Process 600 includes computing (at 602) load contribution values for at least three dimensions based on a plurality of usage parameters representing usage of different types of resources in the computing environment by the program, and based on respective resource allocation parameters representing allocations of the different types of resources. Examples of the load contribution values include the following: the X parameter representing the relative usage of the data queue as currently used by the program 109 (Eq. 3), the Y parameter representing the relative usage of the program instances 110 of the program 109 (Eq. 4), and the Z parameter representing the relative usage of the processing resources 104 by the program 109 (Eq. 5).

Process 600 includes determining (at 604) a program load of a program executing in a computing environment, the program load determined based on the load contribution values.

Process 600 includes detecting (at 606) that the determined program load deviates from a load threshold for the program. Based on detecting that the determined program load deviates from the load threshold, process 600 includes adjusting (at 608) one or more of the resource allocation parameters using an adjustment process that increases the resource allocation parameters in a first order based on the determined program load exceeding the load threshold, and decreases the resource allocation parameters in a second order different from the first order based on the determined program load being less than the load threshold, where the adjusting of a resource allocation parameter modifies an allocation of a resource of the different types of resources to the program.

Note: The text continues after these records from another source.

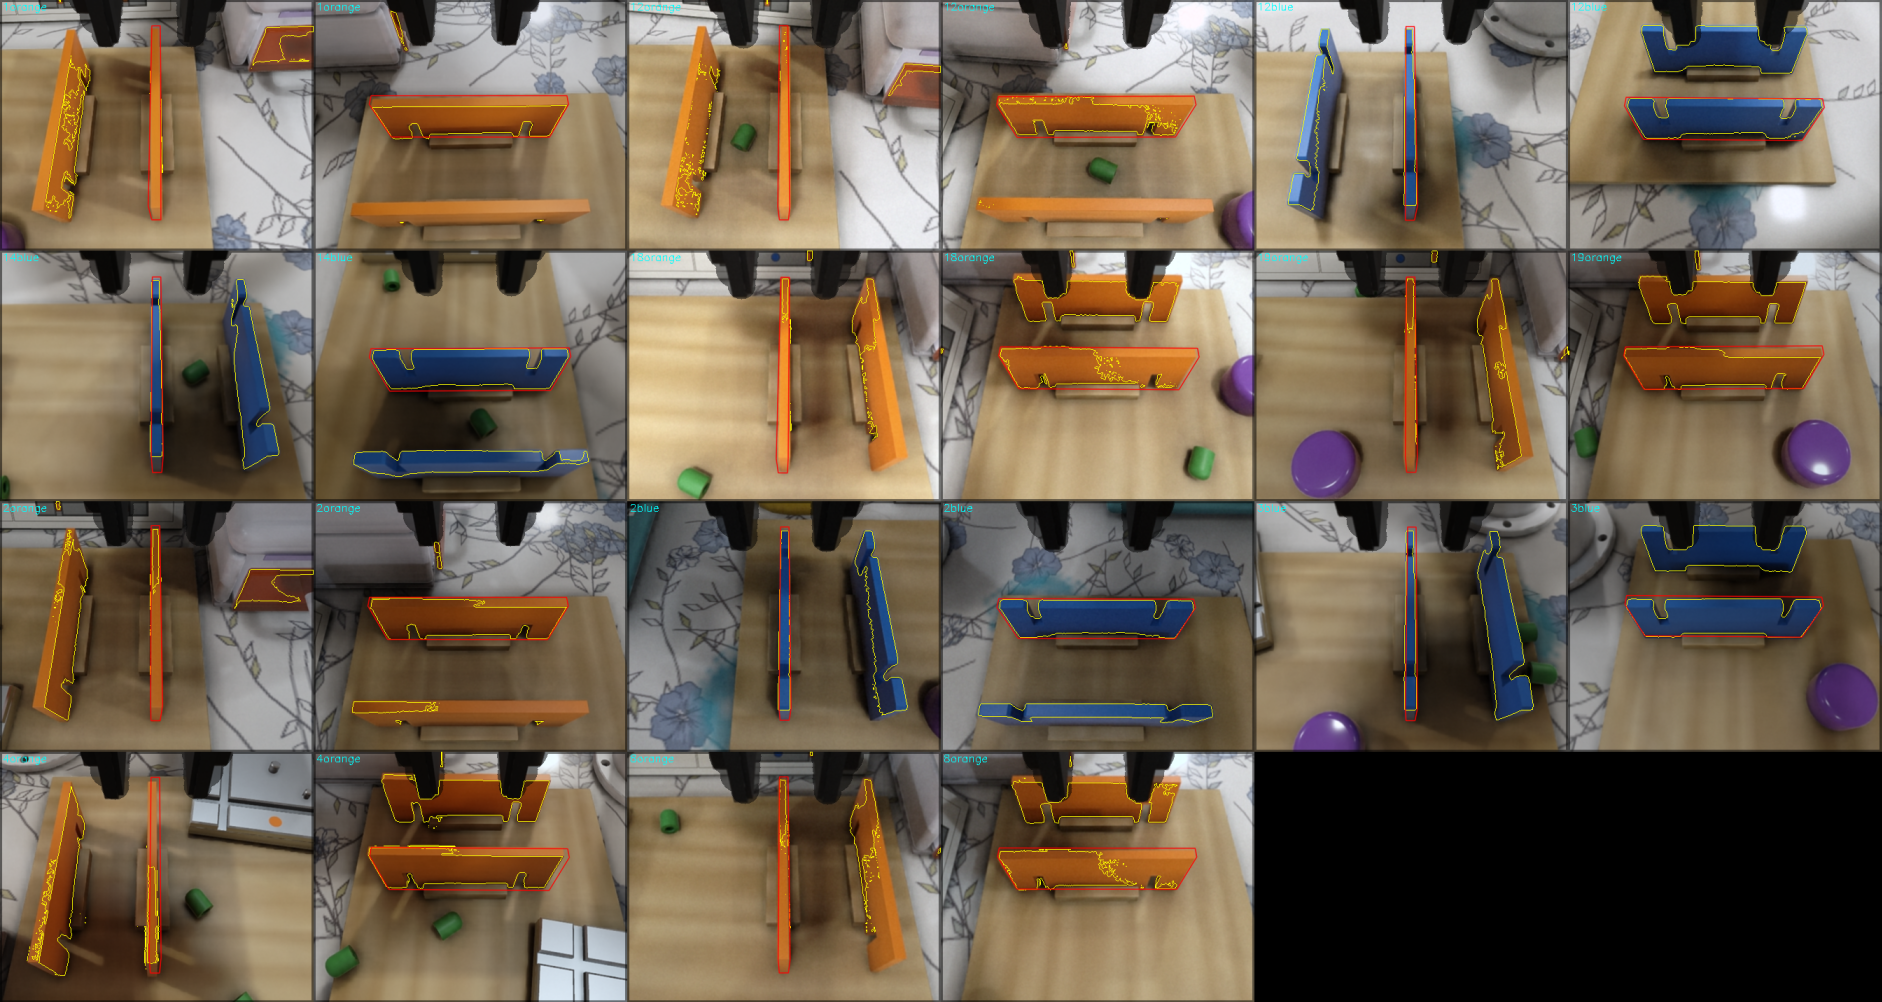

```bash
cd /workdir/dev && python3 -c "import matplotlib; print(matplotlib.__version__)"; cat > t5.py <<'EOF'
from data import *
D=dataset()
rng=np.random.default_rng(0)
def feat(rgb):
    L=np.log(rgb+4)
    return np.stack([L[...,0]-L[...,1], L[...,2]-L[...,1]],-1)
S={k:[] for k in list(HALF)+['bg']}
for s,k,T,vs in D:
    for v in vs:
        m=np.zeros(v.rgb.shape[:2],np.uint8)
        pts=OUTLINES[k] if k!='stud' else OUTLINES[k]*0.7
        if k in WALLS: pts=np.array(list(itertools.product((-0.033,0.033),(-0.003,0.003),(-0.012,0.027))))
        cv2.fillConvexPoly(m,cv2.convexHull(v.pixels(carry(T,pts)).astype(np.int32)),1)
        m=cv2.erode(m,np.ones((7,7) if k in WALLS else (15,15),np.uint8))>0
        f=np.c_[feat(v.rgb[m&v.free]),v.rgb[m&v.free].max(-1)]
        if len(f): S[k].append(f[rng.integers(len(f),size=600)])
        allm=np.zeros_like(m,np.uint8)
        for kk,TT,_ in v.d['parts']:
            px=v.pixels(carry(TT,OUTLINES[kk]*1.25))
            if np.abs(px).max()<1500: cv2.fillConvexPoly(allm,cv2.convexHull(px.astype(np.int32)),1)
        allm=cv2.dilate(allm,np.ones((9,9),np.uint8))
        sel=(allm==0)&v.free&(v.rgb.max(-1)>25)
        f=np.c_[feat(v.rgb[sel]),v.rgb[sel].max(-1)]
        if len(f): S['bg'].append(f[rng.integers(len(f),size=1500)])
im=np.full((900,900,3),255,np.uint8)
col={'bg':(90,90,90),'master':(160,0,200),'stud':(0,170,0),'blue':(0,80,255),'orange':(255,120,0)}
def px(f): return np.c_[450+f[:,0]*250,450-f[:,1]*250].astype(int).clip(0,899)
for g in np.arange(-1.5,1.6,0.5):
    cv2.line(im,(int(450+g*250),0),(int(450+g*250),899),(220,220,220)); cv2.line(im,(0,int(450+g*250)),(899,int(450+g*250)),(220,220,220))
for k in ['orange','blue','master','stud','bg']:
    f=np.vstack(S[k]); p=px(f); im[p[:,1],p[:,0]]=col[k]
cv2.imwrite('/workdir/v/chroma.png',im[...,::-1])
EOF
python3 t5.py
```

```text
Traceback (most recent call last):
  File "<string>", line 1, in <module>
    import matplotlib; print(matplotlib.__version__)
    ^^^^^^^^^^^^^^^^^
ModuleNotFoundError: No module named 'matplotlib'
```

A “processing resource” can include some combination of the following: a microprocessor, a core of a multi-core microprocessor, a microcontroller, a programmable integrated circuit, a programmable gate array, or another hardware processing circuit.

A “memory resource” can include any or some combination of the following: a collection of memory devices or a portion of the collection of memory device, a collection of storage devices or a portion of the collection of storage devices, or collections (or portions thereof) of other types of devices for storing data. As used here, a “collection” of items can refer to a single item or multiple items.

A storage medium (e.g., 400 in FIG. 4 or 504 in FIG. 5) can include any or some combination of the following: a semiconductor memory device such as a dynamic or static random access memory (a DRAM or SRAM), an erasable and programmable read-only memory (EPROM), an electrically erasable and programmable read-only memory (EEPROM) and flash memory; a magnetic disk such as a fixed, floppy and removable disk; another magnetic medium including tape; an optical medium such as a compact disk (CD) or a digital video disk (DVD); or another type of storage device. Note that the instructions discussed above can be provided on one computer-readable or machine-readable storage medium, or alternatively, can be provided on multiple computer-readable or machine-readable storage media distributed in a large system having possibly plural nodes. Such computer-readable or machine-readable storage medium or media is (are) considered to be part of an article (or article of manufacture). An article or article of manufacture can refer to any manufactured single component or multiple components. The storage medium or media can be located either in the machine running the machine-readable instructions, or located at a remote site from which machine-readable instructions can be downloaded over a network for execution.

In the present disclosure, use of the term “a,” “an,” or “the” is intended to include the plural forms as well, unless the context clearly indicates otherwise. Also, the term “includes,” “including,” “comprises,” “comprising,” “have,” or “having” when used in this disclosure specifies the presence of the stated elements, but do not preclude the presence or addition of other elements.

In the foregoing description, numerous details are set forth to provide an understanding of the subject disclosed herein. However, implementations may be practiced without some of these details. Other implementations may include modifications and variations from the details discussed above. It is intended that the appended claims cover such modifications and variations.